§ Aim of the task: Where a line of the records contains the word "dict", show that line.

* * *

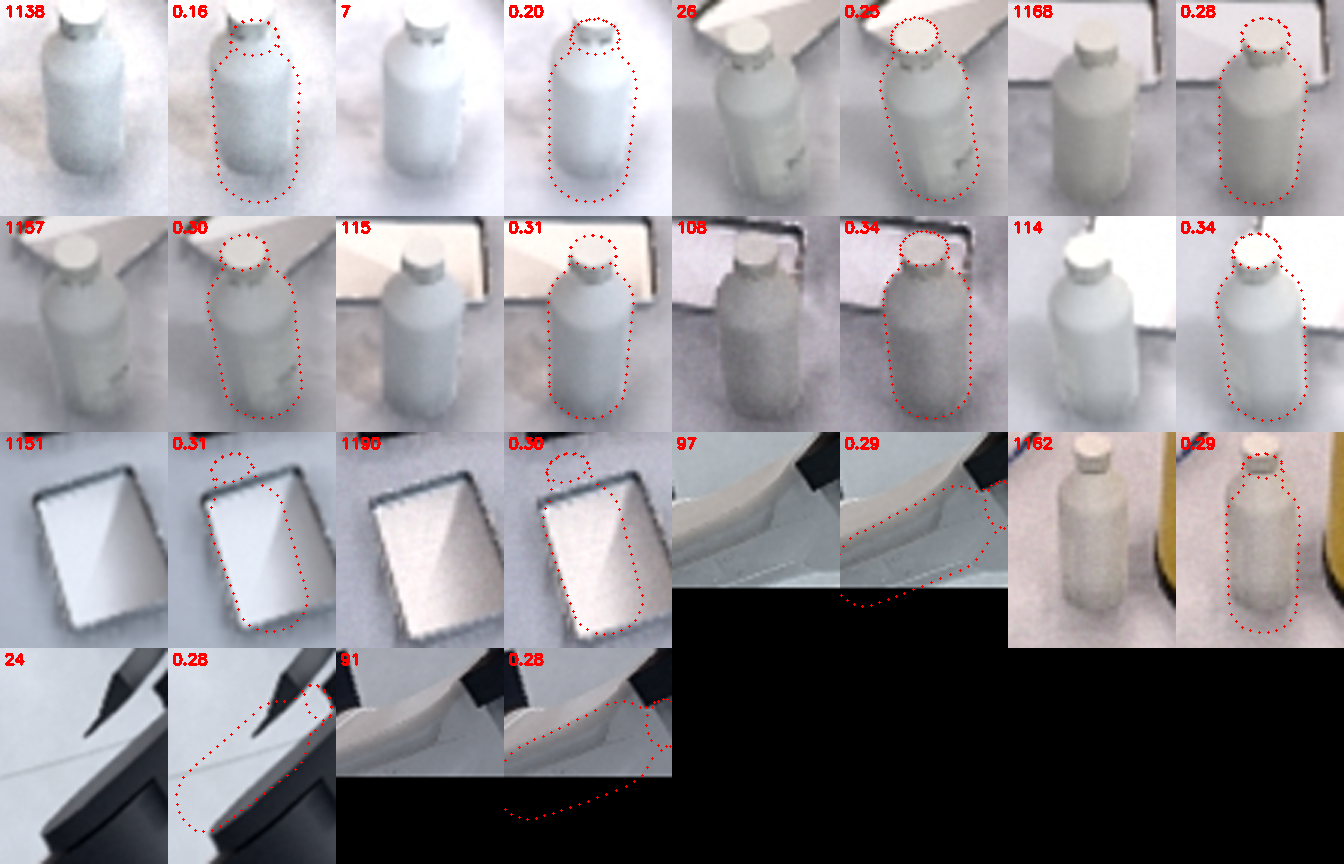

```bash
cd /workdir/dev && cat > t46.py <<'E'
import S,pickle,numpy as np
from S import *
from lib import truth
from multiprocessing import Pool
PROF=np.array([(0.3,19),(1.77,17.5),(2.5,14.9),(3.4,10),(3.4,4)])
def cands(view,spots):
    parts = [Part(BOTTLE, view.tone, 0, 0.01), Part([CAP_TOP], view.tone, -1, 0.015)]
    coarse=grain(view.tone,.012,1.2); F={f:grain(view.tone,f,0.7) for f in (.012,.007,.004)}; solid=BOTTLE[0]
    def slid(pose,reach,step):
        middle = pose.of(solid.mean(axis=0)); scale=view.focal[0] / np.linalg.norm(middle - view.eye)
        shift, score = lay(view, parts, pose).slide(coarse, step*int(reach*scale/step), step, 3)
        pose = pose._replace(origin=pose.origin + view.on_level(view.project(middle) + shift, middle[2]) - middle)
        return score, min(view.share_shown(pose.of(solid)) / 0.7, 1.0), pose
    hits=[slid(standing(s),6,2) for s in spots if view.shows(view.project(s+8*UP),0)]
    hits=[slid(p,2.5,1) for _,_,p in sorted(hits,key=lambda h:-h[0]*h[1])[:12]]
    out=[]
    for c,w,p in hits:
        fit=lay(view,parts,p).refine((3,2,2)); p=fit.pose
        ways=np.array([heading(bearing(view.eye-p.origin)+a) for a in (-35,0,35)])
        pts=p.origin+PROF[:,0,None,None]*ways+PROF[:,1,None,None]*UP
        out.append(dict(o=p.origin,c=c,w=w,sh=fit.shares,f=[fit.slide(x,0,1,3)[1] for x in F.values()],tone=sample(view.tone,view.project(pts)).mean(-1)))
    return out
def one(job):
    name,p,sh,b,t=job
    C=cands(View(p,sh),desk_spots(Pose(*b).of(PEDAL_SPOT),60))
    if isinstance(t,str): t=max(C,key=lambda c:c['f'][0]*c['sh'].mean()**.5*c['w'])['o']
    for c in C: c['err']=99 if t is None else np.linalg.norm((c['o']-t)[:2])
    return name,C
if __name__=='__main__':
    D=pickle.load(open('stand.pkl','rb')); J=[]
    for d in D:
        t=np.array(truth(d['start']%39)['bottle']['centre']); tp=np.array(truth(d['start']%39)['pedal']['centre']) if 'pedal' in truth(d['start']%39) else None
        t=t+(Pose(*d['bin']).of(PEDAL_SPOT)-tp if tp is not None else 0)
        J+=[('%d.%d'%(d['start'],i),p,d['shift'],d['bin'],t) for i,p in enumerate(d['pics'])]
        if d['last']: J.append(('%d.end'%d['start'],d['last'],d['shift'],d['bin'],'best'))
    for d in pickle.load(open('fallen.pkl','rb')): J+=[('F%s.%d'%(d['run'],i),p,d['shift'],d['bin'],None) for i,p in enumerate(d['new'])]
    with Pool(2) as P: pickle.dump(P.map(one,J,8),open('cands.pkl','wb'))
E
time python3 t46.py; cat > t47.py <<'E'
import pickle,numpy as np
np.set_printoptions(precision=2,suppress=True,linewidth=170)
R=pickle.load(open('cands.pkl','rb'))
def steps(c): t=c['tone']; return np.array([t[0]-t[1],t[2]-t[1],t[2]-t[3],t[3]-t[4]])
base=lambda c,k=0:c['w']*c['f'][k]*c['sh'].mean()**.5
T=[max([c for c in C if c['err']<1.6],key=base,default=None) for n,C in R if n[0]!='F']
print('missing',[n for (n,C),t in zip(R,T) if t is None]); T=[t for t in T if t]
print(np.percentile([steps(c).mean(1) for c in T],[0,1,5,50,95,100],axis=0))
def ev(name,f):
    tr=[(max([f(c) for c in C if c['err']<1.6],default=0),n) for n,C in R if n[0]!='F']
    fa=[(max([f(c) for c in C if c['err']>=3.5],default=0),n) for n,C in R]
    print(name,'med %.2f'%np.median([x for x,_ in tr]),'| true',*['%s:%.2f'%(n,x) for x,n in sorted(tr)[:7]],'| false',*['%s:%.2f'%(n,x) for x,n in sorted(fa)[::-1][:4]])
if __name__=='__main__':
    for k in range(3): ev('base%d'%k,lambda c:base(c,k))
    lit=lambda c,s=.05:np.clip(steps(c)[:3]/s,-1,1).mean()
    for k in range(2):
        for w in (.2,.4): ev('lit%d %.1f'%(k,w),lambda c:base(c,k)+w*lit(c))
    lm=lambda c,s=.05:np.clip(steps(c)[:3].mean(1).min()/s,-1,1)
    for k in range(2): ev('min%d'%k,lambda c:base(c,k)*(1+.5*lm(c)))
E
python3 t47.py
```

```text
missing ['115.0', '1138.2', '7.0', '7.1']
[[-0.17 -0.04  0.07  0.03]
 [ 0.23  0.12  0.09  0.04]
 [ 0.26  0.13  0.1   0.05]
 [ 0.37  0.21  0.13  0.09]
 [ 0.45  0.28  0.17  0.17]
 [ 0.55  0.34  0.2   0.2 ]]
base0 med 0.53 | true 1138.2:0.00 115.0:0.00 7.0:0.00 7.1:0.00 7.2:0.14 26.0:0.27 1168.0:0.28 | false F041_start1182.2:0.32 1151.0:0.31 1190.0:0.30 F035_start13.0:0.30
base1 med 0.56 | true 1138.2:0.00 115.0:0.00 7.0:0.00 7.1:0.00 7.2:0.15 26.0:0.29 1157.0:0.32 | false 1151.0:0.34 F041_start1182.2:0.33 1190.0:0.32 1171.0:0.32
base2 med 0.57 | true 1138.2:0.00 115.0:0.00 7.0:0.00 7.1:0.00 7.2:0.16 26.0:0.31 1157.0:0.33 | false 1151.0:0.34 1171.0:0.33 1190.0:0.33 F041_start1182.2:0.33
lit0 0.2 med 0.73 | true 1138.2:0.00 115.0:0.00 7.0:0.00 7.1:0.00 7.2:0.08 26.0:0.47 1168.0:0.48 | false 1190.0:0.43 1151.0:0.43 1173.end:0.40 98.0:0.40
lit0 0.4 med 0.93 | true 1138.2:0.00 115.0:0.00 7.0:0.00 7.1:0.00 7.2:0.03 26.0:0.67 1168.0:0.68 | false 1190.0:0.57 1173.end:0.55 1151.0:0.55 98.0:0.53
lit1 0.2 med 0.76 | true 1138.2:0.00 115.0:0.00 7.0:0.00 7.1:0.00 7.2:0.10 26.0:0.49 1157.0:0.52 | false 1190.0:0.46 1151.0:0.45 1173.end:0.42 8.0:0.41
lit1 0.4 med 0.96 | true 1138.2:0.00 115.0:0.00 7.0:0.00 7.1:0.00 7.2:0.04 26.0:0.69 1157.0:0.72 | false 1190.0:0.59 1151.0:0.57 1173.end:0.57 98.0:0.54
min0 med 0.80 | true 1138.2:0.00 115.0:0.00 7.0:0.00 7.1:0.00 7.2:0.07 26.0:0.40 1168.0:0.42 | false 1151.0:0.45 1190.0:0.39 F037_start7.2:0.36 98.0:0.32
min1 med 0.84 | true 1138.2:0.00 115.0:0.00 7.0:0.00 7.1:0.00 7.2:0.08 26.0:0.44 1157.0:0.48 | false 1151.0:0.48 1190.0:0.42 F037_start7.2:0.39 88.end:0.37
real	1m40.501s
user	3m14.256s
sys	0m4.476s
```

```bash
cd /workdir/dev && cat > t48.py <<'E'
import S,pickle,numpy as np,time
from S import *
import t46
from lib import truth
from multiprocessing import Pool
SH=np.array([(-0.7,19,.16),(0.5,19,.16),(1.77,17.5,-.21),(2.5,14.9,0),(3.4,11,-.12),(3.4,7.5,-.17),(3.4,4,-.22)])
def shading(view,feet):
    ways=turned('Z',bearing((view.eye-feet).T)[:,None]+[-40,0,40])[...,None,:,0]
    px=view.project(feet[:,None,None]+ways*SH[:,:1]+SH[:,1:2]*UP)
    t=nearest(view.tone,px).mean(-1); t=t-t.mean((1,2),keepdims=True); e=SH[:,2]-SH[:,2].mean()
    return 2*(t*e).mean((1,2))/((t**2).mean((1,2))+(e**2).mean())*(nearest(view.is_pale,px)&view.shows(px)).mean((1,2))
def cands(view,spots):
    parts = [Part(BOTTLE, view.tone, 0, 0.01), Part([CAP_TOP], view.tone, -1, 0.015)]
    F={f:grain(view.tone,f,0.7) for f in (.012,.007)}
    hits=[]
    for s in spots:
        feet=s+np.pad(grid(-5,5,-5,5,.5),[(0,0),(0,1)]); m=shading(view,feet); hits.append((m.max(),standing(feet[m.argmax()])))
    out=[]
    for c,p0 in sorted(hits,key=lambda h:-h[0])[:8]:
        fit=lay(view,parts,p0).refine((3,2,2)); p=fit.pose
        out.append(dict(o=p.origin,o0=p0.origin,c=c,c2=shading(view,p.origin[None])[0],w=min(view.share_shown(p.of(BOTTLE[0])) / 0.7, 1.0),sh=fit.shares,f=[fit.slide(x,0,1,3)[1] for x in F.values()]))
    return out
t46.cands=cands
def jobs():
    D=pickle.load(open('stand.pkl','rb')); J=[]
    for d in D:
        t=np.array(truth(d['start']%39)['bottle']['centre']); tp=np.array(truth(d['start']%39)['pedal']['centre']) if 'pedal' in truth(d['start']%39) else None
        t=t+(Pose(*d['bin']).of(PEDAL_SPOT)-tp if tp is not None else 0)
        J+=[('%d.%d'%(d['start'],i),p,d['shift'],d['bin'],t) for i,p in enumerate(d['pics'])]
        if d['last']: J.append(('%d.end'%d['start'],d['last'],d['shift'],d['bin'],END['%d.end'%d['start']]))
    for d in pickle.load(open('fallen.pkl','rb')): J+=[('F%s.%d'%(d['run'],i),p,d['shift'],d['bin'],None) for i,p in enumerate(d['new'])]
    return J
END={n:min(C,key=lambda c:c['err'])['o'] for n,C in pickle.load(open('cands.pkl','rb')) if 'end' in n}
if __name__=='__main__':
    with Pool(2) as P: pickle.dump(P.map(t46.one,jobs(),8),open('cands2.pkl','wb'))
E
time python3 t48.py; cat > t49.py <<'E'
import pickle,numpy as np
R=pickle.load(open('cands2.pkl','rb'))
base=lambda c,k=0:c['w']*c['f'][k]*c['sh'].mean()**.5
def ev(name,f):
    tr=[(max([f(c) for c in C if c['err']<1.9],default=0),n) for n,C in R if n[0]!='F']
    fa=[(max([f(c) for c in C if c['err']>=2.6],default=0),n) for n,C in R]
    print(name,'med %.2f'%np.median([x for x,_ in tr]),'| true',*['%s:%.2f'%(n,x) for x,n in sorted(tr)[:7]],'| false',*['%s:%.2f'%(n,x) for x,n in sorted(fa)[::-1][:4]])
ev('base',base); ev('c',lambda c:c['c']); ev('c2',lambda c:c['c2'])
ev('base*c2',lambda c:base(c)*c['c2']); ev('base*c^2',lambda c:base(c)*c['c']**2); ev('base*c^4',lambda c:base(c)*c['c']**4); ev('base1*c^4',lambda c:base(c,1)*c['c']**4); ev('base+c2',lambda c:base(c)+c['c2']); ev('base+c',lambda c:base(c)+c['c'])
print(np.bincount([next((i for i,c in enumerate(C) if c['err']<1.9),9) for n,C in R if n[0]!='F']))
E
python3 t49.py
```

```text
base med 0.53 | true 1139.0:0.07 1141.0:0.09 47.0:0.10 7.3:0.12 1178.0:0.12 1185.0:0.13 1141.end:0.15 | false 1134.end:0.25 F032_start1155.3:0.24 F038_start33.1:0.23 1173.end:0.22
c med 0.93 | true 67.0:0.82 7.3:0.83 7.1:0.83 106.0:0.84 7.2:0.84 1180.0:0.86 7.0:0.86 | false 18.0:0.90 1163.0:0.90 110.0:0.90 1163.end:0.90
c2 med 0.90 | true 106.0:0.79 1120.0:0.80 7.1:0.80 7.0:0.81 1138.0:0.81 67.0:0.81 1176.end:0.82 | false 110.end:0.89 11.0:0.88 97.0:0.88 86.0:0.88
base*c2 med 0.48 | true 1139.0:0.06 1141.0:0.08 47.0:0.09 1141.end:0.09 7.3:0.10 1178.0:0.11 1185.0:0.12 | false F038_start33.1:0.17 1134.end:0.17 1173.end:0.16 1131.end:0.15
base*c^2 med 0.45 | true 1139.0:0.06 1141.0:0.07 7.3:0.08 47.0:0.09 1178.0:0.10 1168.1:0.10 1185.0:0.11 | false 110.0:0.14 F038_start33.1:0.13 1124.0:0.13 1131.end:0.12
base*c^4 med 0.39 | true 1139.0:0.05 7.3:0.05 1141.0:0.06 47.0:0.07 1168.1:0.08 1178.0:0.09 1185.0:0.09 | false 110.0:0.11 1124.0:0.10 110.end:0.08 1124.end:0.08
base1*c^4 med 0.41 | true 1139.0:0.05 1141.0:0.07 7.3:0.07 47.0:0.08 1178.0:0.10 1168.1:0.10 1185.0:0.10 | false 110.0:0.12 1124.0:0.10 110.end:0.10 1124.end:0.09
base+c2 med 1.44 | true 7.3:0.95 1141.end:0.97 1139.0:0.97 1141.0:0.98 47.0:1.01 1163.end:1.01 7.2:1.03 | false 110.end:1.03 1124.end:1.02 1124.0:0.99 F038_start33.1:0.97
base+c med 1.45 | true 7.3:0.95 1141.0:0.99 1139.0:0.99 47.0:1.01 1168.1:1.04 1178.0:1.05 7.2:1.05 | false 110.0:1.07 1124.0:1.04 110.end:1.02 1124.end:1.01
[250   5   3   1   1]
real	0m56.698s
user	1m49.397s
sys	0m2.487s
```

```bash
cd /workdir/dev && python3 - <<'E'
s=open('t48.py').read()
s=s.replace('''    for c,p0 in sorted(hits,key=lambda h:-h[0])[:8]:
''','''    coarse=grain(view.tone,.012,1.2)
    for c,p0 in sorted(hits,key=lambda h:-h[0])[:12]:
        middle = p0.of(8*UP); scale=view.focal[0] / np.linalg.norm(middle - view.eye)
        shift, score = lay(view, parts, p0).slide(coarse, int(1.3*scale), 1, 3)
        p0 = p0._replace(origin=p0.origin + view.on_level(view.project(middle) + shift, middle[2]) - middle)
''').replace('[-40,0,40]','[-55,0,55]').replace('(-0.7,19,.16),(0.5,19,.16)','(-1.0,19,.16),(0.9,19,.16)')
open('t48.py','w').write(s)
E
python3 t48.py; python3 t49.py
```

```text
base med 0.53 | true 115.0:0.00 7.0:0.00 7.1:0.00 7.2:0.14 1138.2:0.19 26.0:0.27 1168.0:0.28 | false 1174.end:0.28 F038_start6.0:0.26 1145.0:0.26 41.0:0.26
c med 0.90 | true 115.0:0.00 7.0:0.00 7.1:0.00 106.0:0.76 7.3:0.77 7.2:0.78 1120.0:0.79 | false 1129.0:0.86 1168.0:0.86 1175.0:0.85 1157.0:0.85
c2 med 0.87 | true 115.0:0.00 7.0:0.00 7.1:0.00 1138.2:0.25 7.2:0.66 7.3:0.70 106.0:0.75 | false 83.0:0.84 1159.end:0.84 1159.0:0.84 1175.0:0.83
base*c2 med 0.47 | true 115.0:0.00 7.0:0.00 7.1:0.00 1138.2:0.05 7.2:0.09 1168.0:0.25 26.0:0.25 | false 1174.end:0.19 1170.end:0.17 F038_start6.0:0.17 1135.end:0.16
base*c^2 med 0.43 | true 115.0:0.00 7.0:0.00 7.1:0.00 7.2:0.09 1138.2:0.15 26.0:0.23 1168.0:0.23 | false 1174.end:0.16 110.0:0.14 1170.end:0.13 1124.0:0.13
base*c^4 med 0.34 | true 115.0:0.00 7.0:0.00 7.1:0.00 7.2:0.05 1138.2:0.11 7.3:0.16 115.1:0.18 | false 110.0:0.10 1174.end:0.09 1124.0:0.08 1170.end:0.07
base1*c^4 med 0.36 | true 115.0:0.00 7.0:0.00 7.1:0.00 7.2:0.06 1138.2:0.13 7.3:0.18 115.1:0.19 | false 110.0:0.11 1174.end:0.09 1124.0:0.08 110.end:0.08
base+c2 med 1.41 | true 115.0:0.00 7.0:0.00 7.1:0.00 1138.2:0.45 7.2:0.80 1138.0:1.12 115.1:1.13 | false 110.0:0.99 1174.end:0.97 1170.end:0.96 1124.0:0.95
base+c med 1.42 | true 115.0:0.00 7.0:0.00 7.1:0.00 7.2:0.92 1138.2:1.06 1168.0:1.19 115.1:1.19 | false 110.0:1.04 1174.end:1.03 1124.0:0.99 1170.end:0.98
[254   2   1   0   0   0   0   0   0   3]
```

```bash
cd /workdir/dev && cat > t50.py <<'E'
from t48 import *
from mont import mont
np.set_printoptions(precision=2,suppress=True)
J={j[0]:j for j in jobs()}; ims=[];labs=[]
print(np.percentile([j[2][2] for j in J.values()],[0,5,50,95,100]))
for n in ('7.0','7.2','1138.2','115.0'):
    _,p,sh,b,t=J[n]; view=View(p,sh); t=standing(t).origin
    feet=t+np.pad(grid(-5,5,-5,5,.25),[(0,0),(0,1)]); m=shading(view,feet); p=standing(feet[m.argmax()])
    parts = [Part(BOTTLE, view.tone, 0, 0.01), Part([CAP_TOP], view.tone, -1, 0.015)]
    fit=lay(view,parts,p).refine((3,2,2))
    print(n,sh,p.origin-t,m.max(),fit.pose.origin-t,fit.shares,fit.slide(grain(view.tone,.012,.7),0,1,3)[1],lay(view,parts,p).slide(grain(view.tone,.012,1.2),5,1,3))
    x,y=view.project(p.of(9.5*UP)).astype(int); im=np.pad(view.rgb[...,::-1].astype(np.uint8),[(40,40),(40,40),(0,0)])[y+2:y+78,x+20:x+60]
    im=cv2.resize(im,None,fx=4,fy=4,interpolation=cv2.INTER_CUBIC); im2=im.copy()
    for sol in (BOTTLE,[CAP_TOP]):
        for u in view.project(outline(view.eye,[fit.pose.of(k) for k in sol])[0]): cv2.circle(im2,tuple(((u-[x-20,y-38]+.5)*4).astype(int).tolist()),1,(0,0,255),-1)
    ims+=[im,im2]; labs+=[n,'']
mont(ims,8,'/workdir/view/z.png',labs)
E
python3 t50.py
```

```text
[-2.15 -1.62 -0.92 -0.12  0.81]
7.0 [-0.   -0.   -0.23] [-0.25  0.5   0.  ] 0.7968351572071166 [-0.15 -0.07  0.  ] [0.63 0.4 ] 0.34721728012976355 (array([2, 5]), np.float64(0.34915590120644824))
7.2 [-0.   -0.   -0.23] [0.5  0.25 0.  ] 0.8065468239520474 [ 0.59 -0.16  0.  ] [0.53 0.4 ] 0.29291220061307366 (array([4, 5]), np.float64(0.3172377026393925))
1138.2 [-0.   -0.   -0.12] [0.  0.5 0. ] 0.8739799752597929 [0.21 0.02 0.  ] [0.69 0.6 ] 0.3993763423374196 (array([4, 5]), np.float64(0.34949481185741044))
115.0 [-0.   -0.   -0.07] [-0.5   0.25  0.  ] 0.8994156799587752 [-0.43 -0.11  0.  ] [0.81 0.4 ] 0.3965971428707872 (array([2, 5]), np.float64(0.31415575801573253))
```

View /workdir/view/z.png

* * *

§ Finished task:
        out.append(dict(o=p.origin,c=c,w=w,sh=fit.shares,f=[fit.slide(x,0,1,3)[1] for x in F.values()],tone=sample(view.tone,view.project(pts)).mean(-1)))
        out.append(dict(o=p.origin,o0=p0.origin,c=c,c2=shading(view,p.origin[None])[0],w=min(view.share_shown(p.of(BOTTLE[0])) / 0.7, 1.0),sh=fit.shares,f=[fit.slide(x,0,1,3)[1] for x in F.values()]))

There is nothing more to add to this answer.